Intestinal bacteria
The GI tract is home to a vast population of microbes, particularly in the more distal parts of the intestine. Gastrointestinal microbes are an important source of some vitamins.
For example, it has been estimated that approximately 1/4 of the total body folate in humans is derived from the bacterial flora of the gut. Also, the presence of a normal GI microflora is necessary for the development of normal intestinal mucosal structure. Finally, many species of bacteria assist in the fermentation and digestion of dietary fiber. Lactobacillus and Bifidobacter spp., for instance, are able to ferment complex polysaccharides such as inulin and fructo-oligosaccharides, generating short-chain fatty acids that are used as an energy source by the enterocytes.The GI tract microflora is made up of a mixture of aerobes, microaerobes, as well as facultative and obligate anaerobic bacteria. Much of the anaerobic flora is found in close association with the GI mucosa, making reproducible sampling of this flora difficult.

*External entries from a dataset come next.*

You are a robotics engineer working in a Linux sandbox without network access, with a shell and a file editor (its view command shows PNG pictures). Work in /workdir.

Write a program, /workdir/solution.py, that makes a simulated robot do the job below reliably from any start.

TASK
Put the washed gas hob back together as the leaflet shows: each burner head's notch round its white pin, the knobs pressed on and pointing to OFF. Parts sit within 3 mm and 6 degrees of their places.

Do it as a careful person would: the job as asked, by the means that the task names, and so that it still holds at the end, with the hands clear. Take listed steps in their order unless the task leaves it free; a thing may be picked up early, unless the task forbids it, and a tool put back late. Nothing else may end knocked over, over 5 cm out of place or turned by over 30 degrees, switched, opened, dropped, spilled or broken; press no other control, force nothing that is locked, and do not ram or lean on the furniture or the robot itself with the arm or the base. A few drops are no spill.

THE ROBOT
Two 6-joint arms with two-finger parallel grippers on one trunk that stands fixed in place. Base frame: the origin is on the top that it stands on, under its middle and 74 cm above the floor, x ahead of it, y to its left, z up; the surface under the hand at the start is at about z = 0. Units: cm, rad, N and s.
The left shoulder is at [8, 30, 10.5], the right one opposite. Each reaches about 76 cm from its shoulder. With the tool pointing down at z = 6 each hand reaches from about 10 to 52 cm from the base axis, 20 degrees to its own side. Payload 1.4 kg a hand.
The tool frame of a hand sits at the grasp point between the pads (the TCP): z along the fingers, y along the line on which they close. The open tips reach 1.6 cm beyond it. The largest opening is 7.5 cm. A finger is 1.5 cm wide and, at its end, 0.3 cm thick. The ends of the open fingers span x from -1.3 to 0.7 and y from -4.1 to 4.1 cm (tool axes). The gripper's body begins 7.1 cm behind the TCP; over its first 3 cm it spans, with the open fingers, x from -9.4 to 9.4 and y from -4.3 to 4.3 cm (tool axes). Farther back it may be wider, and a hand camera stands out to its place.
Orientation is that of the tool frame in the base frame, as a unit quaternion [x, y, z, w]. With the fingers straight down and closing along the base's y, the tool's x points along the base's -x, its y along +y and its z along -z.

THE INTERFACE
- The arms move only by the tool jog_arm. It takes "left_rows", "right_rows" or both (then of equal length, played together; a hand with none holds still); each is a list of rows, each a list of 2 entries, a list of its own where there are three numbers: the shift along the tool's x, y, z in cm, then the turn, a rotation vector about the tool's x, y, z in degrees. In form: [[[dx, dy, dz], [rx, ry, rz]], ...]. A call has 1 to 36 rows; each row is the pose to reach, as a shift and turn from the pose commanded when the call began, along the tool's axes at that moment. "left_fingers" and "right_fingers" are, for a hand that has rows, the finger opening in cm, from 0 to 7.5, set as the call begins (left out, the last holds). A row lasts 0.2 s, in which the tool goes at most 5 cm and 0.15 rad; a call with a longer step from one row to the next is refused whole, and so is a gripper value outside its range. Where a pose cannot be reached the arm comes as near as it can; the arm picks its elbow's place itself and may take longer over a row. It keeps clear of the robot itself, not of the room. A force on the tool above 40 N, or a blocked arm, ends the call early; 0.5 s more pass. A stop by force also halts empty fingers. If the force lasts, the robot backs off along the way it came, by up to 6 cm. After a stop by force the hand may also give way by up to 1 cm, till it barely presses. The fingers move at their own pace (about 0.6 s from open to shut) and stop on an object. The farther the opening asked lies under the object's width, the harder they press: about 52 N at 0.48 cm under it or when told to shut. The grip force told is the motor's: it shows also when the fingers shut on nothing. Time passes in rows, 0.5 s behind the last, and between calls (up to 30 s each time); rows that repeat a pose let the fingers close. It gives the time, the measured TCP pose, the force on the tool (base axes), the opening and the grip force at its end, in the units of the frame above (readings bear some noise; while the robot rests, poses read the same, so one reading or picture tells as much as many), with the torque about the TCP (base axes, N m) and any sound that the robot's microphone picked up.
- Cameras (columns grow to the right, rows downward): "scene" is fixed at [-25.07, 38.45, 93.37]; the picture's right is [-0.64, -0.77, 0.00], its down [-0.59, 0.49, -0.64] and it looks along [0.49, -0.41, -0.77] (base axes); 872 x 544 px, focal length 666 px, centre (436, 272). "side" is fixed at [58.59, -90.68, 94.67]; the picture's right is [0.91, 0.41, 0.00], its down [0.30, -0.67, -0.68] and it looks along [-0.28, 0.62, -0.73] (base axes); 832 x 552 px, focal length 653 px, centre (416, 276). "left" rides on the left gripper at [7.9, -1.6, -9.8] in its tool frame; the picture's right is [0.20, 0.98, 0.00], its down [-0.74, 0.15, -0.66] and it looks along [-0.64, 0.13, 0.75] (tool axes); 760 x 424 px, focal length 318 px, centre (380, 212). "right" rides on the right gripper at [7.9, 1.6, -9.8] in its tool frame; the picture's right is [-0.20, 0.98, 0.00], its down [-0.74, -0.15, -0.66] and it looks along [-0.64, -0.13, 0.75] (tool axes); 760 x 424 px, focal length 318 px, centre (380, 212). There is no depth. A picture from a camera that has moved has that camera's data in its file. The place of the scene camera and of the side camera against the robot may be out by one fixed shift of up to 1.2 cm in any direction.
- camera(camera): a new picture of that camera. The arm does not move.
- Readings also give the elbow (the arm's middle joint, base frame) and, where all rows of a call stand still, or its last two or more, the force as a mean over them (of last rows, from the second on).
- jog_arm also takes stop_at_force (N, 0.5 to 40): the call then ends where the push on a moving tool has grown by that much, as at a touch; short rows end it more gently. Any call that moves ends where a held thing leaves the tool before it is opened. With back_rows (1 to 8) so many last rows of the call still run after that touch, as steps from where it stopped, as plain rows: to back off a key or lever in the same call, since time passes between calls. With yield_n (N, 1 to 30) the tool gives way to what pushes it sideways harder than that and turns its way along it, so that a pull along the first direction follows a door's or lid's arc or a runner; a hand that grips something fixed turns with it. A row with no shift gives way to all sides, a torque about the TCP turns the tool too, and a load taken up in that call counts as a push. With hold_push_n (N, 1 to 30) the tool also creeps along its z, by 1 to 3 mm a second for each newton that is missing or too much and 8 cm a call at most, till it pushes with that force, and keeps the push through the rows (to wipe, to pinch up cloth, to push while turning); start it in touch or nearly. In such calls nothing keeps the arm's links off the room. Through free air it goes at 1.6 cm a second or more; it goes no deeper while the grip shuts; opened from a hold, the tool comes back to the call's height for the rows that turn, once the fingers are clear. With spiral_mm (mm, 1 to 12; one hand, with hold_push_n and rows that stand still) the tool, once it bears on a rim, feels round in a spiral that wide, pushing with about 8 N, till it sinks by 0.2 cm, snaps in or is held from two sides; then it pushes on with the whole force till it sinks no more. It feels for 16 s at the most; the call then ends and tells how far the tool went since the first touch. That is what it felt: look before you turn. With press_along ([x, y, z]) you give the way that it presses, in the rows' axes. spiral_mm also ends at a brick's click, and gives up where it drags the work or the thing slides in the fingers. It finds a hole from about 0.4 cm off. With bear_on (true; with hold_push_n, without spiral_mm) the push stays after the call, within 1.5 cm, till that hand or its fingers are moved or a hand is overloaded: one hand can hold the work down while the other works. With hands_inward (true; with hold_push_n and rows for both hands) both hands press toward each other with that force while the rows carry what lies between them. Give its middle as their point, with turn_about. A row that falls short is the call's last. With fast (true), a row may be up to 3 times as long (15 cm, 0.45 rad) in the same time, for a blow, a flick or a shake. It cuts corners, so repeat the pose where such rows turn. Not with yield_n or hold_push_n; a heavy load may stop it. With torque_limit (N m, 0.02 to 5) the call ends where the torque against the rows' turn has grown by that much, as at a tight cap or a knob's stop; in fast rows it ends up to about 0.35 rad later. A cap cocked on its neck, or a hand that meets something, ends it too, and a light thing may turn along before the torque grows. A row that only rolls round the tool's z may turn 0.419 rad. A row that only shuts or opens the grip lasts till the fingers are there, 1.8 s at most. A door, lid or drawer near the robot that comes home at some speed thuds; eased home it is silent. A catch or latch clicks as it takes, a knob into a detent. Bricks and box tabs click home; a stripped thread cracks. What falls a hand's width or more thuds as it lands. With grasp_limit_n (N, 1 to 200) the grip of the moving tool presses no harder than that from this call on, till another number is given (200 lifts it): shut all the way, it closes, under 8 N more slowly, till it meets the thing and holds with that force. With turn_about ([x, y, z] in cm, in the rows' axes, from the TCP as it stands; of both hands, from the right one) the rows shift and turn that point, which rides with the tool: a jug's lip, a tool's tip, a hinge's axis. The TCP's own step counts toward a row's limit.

The normal canine intestinal microflora is highly complex, varying markedly from individual to individual and at differing points within the GI tract.8 Each individual appears to have a unique bacterial flora present within its GI tract, and based on longitudinal studies in several species, this flora is apparently quite stable in healthy individuals.
The normal bacterial content in the feline small intestine has not been thoroughly explored, but it appears that, in comparison to dogs, the total number of bacteria in the small intestine and the proportion of obligate anaerobic bacteria are greater in the cat.9,10 While the actual organisms present were not defined, experimental work investigating the effects of diet and antibiotic therapy on serum markers of intestinal bacterial biomass in cats, such as serum cobalamin and folate concentrations, suggest that the normal flora in the cat is stable and resilient, with serum markers returning to pre-treatment concentrations rapidly after withdrawal of antibiotic ther- apy.11
While the GI microflora is an integral part of the normal intestinal physiology, it also contains many organisms that are potential pathogens. Bacterial translocation across the GI mucosa is a major cause of sepsis in critically ill patients.
The GI tract itself is susceptible to infection by specific, identified pathogens from contaminated food or the environment, such as Salmonella spp., which can lead to GI disease.The presence of an increased biomass of bacteria in the GI tract may also be associated with intestinal disease (see 5.3.8). This increase in biomass may occur due to the loss of normal regulatory mechanisms that control the size of the intestinal bacterial population. Loss of gastric acid (for instance, from the long-term use of antacid medications), loss of antibacterial pancreatic secretions in exocrine pancreatic insufficiency, secretory IgA deficiency, and suppression of mucosal cellular immunity may all be associated with an increase in the total bacterial biomass present within the small intestine. This increased bacterial biomass may then exert adverse effects on the host animal through increased competition for limiting nutrients, increased production of toxic metabolites from bile acids and nutrients, or direct invasion of the mucosa and production of bacterial exotoxins.12
O Key Facts
■ Physiological regulation of the intestine involves complex interactions between the endocrine, neural, and immune systems that are specific to the intestine.
■ The villus is the functional unit of the small intestine. Diseases affecting the villus are associated with diarrhea and malabsorption.
■ The gastrointestinal microflora plays an integral part in normal intestinal physiology.